At the end of the 1950s Page retired from the pop business and, after a brief period managing a pub in Wales, was appointed by Eric Morley’s Mecca Enterprises to manage the Orchid Ballroom in Coventry. There, he set about hosting talent contests and established himself as a talent spotter, his finds including Johnny Goodison, who would become Johnny B Great and the Goodmen.

In 1963 Page co-founded a production company and left Coventry for London to act as co-manager to a north London pub group called the Ravens. The band was rechristened the Kinks, and Page was credited with dressing the band in black leather and encouraging them to project a sexier image by using their guitars on stage as “phallic symbols”. He also pushed Ray Davies into the spotlight as the group’s front-man, sharing co-writing credits with Davies for Revenge (1964).

Within a year of Page’s appointment, the Kinks had scored major hits with You Really Got Me, All Day and All of the Night and Tired of Waiting and were rated the third most successful pop group in Britain.

But tensions between Page and his two co-managers, and internal frictions within the band, culminated in Page being shown the door in 1968 after a three-year legal battle, an appeal-court judge observing sympathetically that almost anything a manager might do “could induce hatred and distrust in a group of highly temperamental, jealous and spoilt adolescents”.

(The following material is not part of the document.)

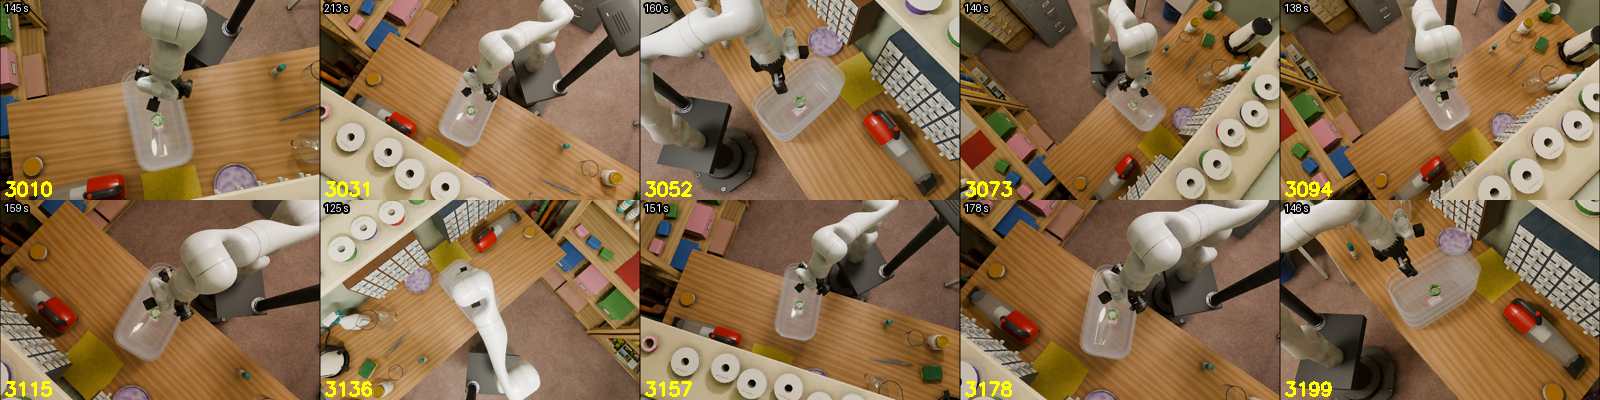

In the meantime, Page had enjoyed success helping to organise tours of the UK by American artists including Sonny & Cher. Inspired by the example of the Rolling Stones producer Andrew Loog Oldham, who had put together his own orchestra to record instrumental versions of Stones hits, he put together the Larry Page Orchestra and in 1965 released Kinky Music, featuring the future Led Zeppelin member Jimmy Page.

Page made instrumental albums
Page made instrumental albums

By 1966 Page was managing the Troggs, who had a massive hit that year with their second single, Wild Thing, which reached No 2 in the UK and No 1 in the US. They had a UK No 1 hit the same year with With a Girl Like You and earned helpful publicity when their humorously suggestive I Can’t Control Myself was banned from the airwaves in Australia.

Page was never short of publicity wheezes. In April 1967 he announced that Chris Britton was leaving the Troggs to lead a moral crusade to clean up the pop world. The saga kept the press occupied for several weeks, until Page supposedly persuaded the lead guitarist to return by threatening him with a lawsuit for breach of contract. As Britton admitted years later, it was all a Page-orchestrated hoax.

By the end of 1967 several more Troggs releases, including Any Way That You Want Me and Love Is All Around had made it into the top 10.

Most of these were released on Page’s own record label, Page One, but the fact that he was also the group’s manager and agent led to an obvious conflict of interest, as Britton recalled: “[As manager] he was turning around one day and saying, ‘Hey, Larry, how about these boys getting a break from recording and going to America?’ and with his record company hat on he’d say, ‘No, no, we’re going to make money out of them in England!’ ”

Page’s management contract with the Troggs ended in court in 1968, though, strangely, he would resume managerial duties for the band in the 1970s, and for the Kinks from the mid-1980s to early 1990s.

In the meantime, there were several more Larry Page Orchestra albums and his record labels (Page One Records was replaced by Penny Farthing Records in 1969) remained busy, releasing Venus by the Dutch group Shocking Blue in 1969 before notching up huge hits with Vanity Fare’s Hitchin’ a Ride in 1970 and Daniel Boone’s novelty song Beautiful Sunday in 1972.

He recorded the comedy band the Barron Knights, though his attempts to turn them into a mainstream pop group failed. He was also, for good or ill, the guiding influence behind Chelsea FC’s Blue is the Colour anthem (1972).

In later life Page, who moved to Avoca, New South Wales, in 2000, derived much of his income from his share of the publishing rights for Love Is All Around after it was recorded by Wet Wet Wet for the soundtrack to Four Weddings and a Funeral (1994) and subsequently spent 15 weeks at No 1 in the UK.

Page was married three times, and had two daughters from his first marriage and a daughter and a son from his second.